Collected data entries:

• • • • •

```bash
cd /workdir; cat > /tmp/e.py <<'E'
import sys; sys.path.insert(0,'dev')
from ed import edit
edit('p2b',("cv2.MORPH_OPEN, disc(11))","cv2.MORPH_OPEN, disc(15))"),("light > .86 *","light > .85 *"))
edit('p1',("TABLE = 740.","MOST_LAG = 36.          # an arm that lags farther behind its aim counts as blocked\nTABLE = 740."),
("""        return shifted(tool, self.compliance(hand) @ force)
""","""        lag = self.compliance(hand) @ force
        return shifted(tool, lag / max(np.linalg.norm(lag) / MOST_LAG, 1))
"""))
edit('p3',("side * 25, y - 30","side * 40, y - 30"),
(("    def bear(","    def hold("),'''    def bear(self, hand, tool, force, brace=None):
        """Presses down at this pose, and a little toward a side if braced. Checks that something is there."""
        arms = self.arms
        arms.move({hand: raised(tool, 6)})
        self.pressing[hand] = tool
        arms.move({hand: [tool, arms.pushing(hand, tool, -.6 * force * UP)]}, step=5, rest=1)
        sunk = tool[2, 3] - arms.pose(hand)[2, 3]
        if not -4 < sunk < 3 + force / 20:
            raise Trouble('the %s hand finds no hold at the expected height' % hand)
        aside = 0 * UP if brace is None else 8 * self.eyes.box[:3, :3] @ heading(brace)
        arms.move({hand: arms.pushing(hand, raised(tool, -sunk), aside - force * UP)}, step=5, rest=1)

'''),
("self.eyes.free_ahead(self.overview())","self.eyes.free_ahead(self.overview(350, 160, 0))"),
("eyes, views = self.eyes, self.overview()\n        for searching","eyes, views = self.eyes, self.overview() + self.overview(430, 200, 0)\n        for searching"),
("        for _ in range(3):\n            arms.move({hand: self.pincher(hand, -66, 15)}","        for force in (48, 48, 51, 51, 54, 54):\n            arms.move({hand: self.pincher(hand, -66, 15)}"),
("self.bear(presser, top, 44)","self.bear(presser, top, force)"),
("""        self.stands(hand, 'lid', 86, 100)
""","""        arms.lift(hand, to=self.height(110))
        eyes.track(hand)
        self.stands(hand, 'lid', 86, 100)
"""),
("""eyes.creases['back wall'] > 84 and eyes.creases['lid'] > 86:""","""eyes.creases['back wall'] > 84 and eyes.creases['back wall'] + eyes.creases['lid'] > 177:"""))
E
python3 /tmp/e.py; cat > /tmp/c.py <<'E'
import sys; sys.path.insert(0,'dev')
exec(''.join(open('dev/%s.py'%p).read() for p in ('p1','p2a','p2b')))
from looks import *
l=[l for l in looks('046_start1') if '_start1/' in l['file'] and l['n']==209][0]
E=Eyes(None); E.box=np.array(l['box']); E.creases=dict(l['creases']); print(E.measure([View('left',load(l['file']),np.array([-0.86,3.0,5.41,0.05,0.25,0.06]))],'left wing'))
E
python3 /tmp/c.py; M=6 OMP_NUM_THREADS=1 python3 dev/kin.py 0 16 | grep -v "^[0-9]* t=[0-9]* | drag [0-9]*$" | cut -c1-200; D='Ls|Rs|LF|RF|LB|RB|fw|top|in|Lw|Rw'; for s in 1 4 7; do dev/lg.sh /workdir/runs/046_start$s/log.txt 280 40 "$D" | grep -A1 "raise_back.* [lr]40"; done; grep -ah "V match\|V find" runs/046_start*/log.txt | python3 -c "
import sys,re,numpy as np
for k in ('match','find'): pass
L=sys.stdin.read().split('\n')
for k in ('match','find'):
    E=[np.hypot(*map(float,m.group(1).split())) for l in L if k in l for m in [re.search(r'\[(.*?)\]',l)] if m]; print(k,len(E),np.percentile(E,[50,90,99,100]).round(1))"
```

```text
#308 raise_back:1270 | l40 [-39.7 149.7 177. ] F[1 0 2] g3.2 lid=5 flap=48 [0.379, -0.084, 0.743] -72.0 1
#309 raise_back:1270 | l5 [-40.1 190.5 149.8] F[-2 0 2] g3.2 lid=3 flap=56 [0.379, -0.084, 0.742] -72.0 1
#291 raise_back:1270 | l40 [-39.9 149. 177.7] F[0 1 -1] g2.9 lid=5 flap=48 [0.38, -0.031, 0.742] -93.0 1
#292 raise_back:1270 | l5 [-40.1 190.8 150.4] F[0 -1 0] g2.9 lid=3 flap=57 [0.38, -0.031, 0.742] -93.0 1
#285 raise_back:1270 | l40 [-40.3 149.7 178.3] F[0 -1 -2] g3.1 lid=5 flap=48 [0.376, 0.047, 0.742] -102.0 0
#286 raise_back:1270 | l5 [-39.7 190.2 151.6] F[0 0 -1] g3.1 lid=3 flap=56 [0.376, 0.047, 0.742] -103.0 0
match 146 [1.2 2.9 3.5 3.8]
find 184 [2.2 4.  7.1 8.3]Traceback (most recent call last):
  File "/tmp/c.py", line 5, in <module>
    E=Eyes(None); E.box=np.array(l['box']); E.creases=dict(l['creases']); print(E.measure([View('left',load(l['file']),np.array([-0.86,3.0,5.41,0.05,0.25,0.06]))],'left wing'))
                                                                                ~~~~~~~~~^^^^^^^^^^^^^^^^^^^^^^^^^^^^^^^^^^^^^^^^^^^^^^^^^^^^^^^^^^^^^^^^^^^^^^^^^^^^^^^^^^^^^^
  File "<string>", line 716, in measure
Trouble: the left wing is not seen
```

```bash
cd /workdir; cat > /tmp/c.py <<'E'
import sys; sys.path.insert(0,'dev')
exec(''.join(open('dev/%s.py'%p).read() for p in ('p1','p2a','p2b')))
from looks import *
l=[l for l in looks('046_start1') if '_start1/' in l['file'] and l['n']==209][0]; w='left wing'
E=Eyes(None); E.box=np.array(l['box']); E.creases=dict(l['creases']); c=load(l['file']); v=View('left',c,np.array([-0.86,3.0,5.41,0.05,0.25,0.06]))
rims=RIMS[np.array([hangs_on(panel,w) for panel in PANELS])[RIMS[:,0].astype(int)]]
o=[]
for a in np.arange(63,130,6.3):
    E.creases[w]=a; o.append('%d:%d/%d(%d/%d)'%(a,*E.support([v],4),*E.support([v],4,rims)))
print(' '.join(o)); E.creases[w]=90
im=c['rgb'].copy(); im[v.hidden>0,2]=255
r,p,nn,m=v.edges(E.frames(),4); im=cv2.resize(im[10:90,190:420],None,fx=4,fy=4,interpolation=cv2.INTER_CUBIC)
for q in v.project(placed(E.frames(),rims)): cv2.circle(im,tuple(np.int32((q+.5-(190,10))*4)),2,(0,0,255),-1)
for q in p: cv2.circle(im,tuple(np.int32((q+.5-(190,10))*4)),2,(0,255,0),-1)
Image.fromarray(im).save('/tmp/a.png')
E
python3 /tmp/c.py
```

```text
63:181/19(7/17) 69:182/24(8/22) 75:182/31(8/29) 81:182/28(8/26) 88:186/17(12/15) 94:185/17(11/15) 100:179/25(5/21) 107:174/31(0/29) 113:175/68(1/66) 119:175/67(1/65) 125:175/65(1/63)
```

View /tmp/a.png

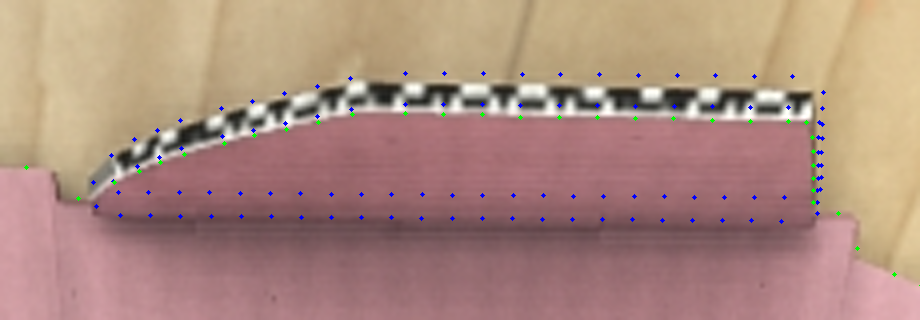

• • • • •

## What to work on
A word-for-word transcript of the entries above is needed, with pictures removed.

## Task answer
```bash
cd /workdir; cat > /tmp/e.py <<'E'
import sys; sys.path.insert(0,'dev')
from ed import edit
edit('p2b',("cv2.MORPH_OPEN, disc(11))","cv2.MORPH_OPEN, disc(15))"),("light > .86 *","light > .85 *"))
edit('p1',("TABLE = 740.","MOST_LAG = 36.          # an arm that lags farther behind its aim counts as blocked\nTABLE = 740."),
("""        return shifted(tool, self.compliance(hand) @ force)
""","""        lag = self.compliance(hand) @ force
        return shifted(tool, lag / max(np.linalg.norm(lag) / MOST_LAG, 1))
"""))
edit('p3',("side * 25, y - 30","side * 40, y - 30"),
(("    def bear(","    def hold("),'''    def bear(self, hand, tool, force, brace=None):
        """Presses down at this pose, and a little toward a side if braced. Checks that something is there."""
        arms = self.arms
        arms.move({hand: raised(tool, 6)})
        self.pressing[hand] = tool
        arms.move({hand: [tool, arms.pushing(hand, tool, -.6 * force * UP)]}, step=5, rest=1)
        sunk = tool[2, 3] - arms.pose(hand)[2, 3]
        if not -4 < sunk < 3 + force / 20:
            raise Trouble('the %s hand finds no hold at the expected height' % hand)
        aside = 0 * UP if brace is None else 8 * self.eyes.box[:3, :3] @ heading(brace)
        arms.move({hand: arms.pushing(hand, raised(tool, -sunk), aside - force * UP)}, step=5, rest=1)

'''),
("self.eyes.free_ahead(self.overview())","self.eyes.free_ahead(self.overview(350, 160, 0))"),
("eyes, views = self.eyes, self.overview()\n        for searching","eyes, views = self.eyes, self.overview() + self.overview(430, 200, 0)\n        for searching"),
("        for _ in range(3):\n            arms.move({hand: self.pincher(hand, -66, 15)}","        for force in (48, 48, 51, 51, 54, 54):\n            arms.move({hand: self.pincher(hand, -66, 15)}"),
("self.bear(presser, top, 44)","self.bear(presser, top, force)"),
("""        self.stands(hand, 'lid', 86, 100)
""","""        arms.lift(hand, to=self.height(110))
        eyes.track(hand)
        self.stands(hand, 'lid', 86, 100)
"""),
("""eyes.creases['back wall'] > 84 and eyes.creases['lid'] > 86:""","""eyes.creases['back wall'] > 84 and eyes.creases['back wall'] + eyes.creases['lid'] > 177:"""))
E
python3 /tmp/e.py; cat > /tmp/c.py <<'E'
import sys; sys.path.insert(0,'dev')
exec(''.join(open('dev/%s.py'%p).read() for p in ('p1','p2a','p2b')))
from looks import *
l=[l for l in looks('046_start1') if '_start1/' in l['file'] and l['n']==209][0]
E=Eyes(None); E.box=np.array(l['box']); E.creases=dict(l['creases']); print(E.measure([View('left',load(l['file']),np.array([-0.86,3.0,5.41,0.05,0.25,0.06]))],'left wing'))
E
python3 /tmp/c.py; M=6 OMP_NUM_THREADS=1 python3 dev/kin.py 0 16 | grep -v "^[0-9]* t=[0-9]* | drag [0-9]*$" | cut -c1-200; D='Ls|Rs|LF|RF|LB|RB|fw|top|in|Lw|Rw'; for s in 1 4 7; do dev/lg.sh /workdir/runs/046_start$s/log.txt 280 40 "$D" | grep -A1 "raise_back.* [lr]40"; done; grep -ah "V match\|V find" runs/046_start*/log.txt | python3 -c "
import sys,re,numpy as np
for k in ('match','find'): pass
L=sys.stdin.read().split('\n')
for k in ('match','find'):
    E=[np.hypot(*map(float,m.group(1).split())) for l in L if k in l for m in [re.search(r'\[(.*?)\]',l)] if m]; print(k,len(E),np.percentile(E,[50,90,99,100]).round(1))"
```

```text
#308 raise_back:1270 | l40 [-39.7 149.7 177. ] F[1 0 2] g3.2 lid=5 flap=48 [0.379, -0.084, 0.743] -72.0 1
#309 raise_back:1270 | l5 [-40.1 190.5 149.8] F[-2 0 2] g3.2 lid=3 flap=56 [0.379, -0.084, 0.742] -72.0 1
#291 raise_back:1270 | l40 [-39.9 149. 177.7] F[0 1 -1] g2.9 lid=5 flap=48 [0.38, -0.031, 0.742] -93.0 1
#292 raise_back:1270 | l5 [-40.1 190.8 150.4] F[0 -1 0] g2.9 lid=3 flap=57 [0.38, -0.031, 0.742] -93.0 1
#285 raise_back:1270 | l40 [-40.3 149.7 178.3] F[0 -1 -2] g3.1 lid=5 flap=48 [0.376, 0.047, 0.742] -102.0 0
#286 raise_back:1270 | l5 [-39.7 190.2 151.6] F[0 0 -1] g3.1 lid=3 flap=56 [0.376, 0.047, 0.742] -103.0 0
match 146 [1.2 2.9 3.5 3.8]
find 184 [2.2 4.  7.1 8.3]Traceback (most recent call last):
  File "/tmp/c.py", line 5, in <module>
    E=Eyes(None); E.box=np.array(l['box']); E.creases=dict(l['creases']); print(E.measure([View('left',load(l['file']),np.array([-0.86,3.0,5.41,0.05,0.25,0.06]))],'left wing'))
                                                                                ~~~~~~~~~^^^^^^^^^^^^^^^^^^^^^^^^^^^^^^^^^^^^^^^^^^^^^^^^^^^^^^^^^^^^^^^^^^^^^^^^^^^^^^^^^^^^^^
  File "<string>", line 716, in measure
Trouble: the left wing is not seen
```

```bash
cd /workdir; cat > /tmp/c.py <<'E'
import sys; sys.path.insert(0,'dev')
exec(''.join(open('dev/%s.py'%p).read() for p in ('p1','p2a','p2b')))
from looks import *
l=[l for l in looks('046_start1') if '_start1/' in l['file'] and l['n']==209][0]; w='left wing'
E=Eyes(None); E.box=np.array(l['box']); E.creases=dict(l['creases']); c=load(l['file']); v=View('left',c,np.array([-0.86,3.0,5.41,0.05,0.25,0.06]))
rims=RIMS[np.array([hangs_on(panel,w) for panel in PANELS])[RIMS[:,0].astype(int)]]
o=[]
for a in np.arange(63,130,6.3):
    E.creases[w]=a; o.append('%d:%d/%d(%d/%d)'%(a,*E.support([v],4),*E.support([v],4,rims)))
print(' '.join(o)); E.creases[w]=90
im=c['rgb'].copy(); im[v.hidden>0,2]=255
r,p,nn,m=v.edges(E.frames(),4); im=cv2.resize(im[10:90,190:420],None,fx=4,fy=4,interpolation=cv2.INTER_CUBIC)
for q in v.project(placed(E.frames(),rims)): cv2.circle(im,tuple(np.int32((q+.5-(190,10))*4)),2,(0,0,255),-1)
for q in p: cv2.circle(im,tuple(np.int32((q+.5-(190,10))*4)),2,(0,255,0),-1)
Image.fromarray(im).save('/tmp/a.png')
E
python3 /tmp/c.py
```

```text
63:181/19(7/17) 69:182/24(8/22) 75:182/31(8/29) 81:182/28(8/26) 88:186/17(12/15) 94:185/17(11/15) 100:179/25(5/21) 107:174/31(0/29) 113:175/68(1/66) 119:175/67(1/65) 125:175/65(1/63)
```

View /tmp/a.png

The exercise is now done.